Anti-Inflammatories (Analgesics)

Analgesic products, also known as Non-Steroidal Anti-Inflammatory Drugs (NSAIDs), alleviate pain and inflammation. They also reduce the possibility of infection by reducing inflammatory fluids.

These are slower acting, as they need to enter the system. Following lamb marking, analgesics relieve the pain that occurs after the procedure and during the healing process. In its Pain Mitigation in Sheep factsheet, Meat and Livestock Australia states that NSAIDs take 15-30 minutes to take effect, with pain relief then lasting up to 9 hours.[1]

  • Buccalgesic® contains the medication meloxicam and is given orally.
  • Metacam 20® also contains meloxicam and is injectable.

Best Practice in Ring Marking

In its training guide for best practice at lamb marking, Australian Wool Innovation recommends a 2-step use of pain medications during painful husbandry procedures.[2] A local anaesthetic should be used for immediate and early relief, while an anti-inflammatory (analgesic) should be used for later, longer lasting pain relief.

Research conducted by CSIRO shows that acute pain behaviours from ring castration and tail docking are greatest in the first 30 minutes after application, as the blood supply is initially restricted.[3] This means that for ring marking, a local anaesthetic provides rapid pain relief in the timeframe required.

And If You Don’t Use a Local Anaesthetic?

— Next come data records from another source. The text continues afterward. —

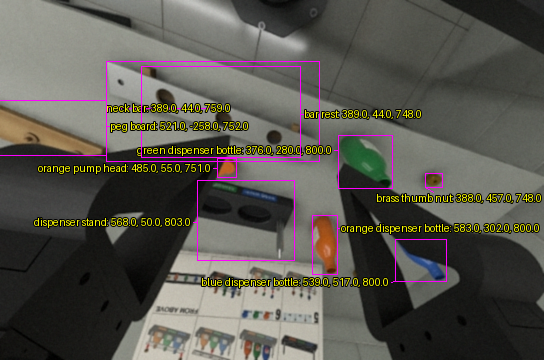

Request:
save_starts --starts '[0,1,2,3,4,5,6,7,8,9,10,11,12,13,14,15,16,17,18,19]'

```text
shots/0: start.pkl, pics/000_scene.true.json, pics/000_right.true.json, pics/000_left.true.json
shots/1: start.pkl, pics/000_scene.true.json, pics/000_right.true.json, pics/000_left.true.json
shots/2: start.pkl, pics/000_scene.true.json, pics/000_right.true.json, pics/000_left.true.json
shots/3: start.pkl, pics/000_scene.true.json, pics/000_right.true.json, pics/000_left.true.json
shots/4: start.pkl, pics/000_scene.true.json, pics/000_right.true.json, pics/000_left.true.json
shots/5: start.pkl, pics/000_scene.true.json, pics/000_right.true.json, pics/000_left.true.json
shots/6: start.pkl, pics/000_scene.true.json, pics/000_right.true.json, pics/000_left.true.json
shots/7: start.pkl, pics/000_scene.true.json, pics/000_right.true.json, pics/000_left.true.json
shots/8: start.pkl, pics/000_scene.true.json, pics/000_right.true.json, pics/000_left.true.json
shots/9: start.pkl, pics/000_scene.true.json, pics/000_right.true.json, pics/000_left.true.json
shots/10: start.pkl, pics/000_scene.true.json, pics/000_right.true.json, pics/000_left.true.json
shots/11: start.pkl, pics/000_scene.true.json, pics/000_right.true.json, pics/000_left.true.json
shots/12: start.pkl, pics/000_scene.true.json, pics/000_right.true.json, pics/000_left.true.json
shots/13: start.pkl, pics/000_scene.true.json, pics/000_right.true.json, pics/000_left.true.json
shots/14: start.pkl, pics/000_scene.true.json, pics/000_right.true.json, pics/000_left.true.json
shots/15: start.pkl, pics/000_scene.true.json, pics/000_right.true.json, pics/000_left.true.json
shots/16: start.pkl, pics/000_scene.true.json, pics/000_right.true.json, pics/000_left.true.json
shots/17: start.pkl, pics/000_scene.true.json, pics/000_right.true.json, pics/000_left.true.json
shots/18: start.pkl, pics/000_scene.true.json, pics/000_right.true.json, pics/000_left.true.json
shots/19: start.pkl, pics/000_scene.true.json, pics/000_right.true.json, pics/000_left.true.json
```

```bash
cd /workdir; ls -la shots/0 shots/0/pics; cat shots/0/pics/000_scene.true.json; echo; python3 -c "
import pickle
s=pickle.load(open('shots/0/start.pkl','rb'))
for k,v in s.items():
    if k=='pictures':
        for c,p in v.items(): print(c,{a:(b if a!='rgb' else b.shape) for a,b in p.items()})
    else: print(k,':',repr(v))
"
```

There is nothing to gain by using an anti-inflammatory in place of a local anaesthetic, as they are different types of medication. The delayed effects of an anti-inflammatory means it is likely that the lambs will experience acute pain during the first 15-30 minutes following ring application. This compromises lamb welfare.

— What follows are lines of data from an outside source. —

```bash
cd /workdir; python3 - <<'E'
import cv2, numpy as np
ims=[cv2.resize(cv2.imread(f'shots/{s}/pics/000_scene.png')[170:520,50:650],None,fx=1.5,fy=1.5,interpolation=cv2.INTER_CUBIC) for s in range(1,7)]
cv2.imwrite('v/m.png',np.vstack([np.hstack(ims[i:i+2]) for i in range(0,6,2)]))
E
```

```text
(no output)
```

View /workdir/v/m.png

Currently, NumOcaine delivered through the Numnuts device is the only local anaesthetic available approved for ring marking lambs. Research shows it to be effective within 2 minutes of injection [4].

The Benefits of NumOcaine

Extensive scientific studies have shown lignocaine to be the safest local anaesthetic available, and therefore the most suited to safe administration in our hand-held Numnuts device in a 2% solution.

The CSIRO study found that when 1.5 mL of NumOcaine is administered to the tail or scrotum of 2-4 week old lambs, pain relief is provided for 60 minutes after the ring application. Researchers recorded a significant 68% reduction in pain-related behaviours for the first 20-50 minutes following ring marking, with faster mothering up and reduced mismothering.

After 60 minutes, an anti-inflammatory (analgesic) medication, also administered during marking, will have had time to take effect.

To date, 1,000 animals have received NumOcaine (2% lignocaine) in Australian studies run by CSIRO and the University of Melbourne, with no adverse toxic effects recorded. This number of animals more than meets requirements for statistical validation and there is every reason to be absolutely confident in these results. Australian licensing bodies have accepted this body of research as evidence that lignocaine is safe at the recommended dose, when used with the Numnuts device.

With 2.2 million doses of NumOcaine administered on farm since launch, no toxic adverse effects have been reported to the APVMA or other regulating bodies.


[1]  Pain mitigation in sheep, Fact Sheet. Meat and Livestock Australia.

[2]  Plan, Prepare and Conduct Best Welfare Practice Lamb Marking Procedures – Training Guide, Australian Wool Innovation

[3]  Small AH, Jongman EC, Niemeyer D, Lee C, Colditz IG. Efficacy of precisely injected single local bolus of lignocaine for alleviation of behavioural responses to pain during tail docking and castration of lambs with rubber rings. Res Vet Sci. 2020 Dec;133:210-218. doi: 10.1016/j.rvsc.2020.09.025. Epub 2020 Oct 2. PMID: 33017801.

[4]  Cottrell, D.F., Molony, V., 1995. Afferent activity in the superior spermatic nerve of lambs – the effects of application of rubber castration rings. Vet. Res. Commun. 19, 503–515.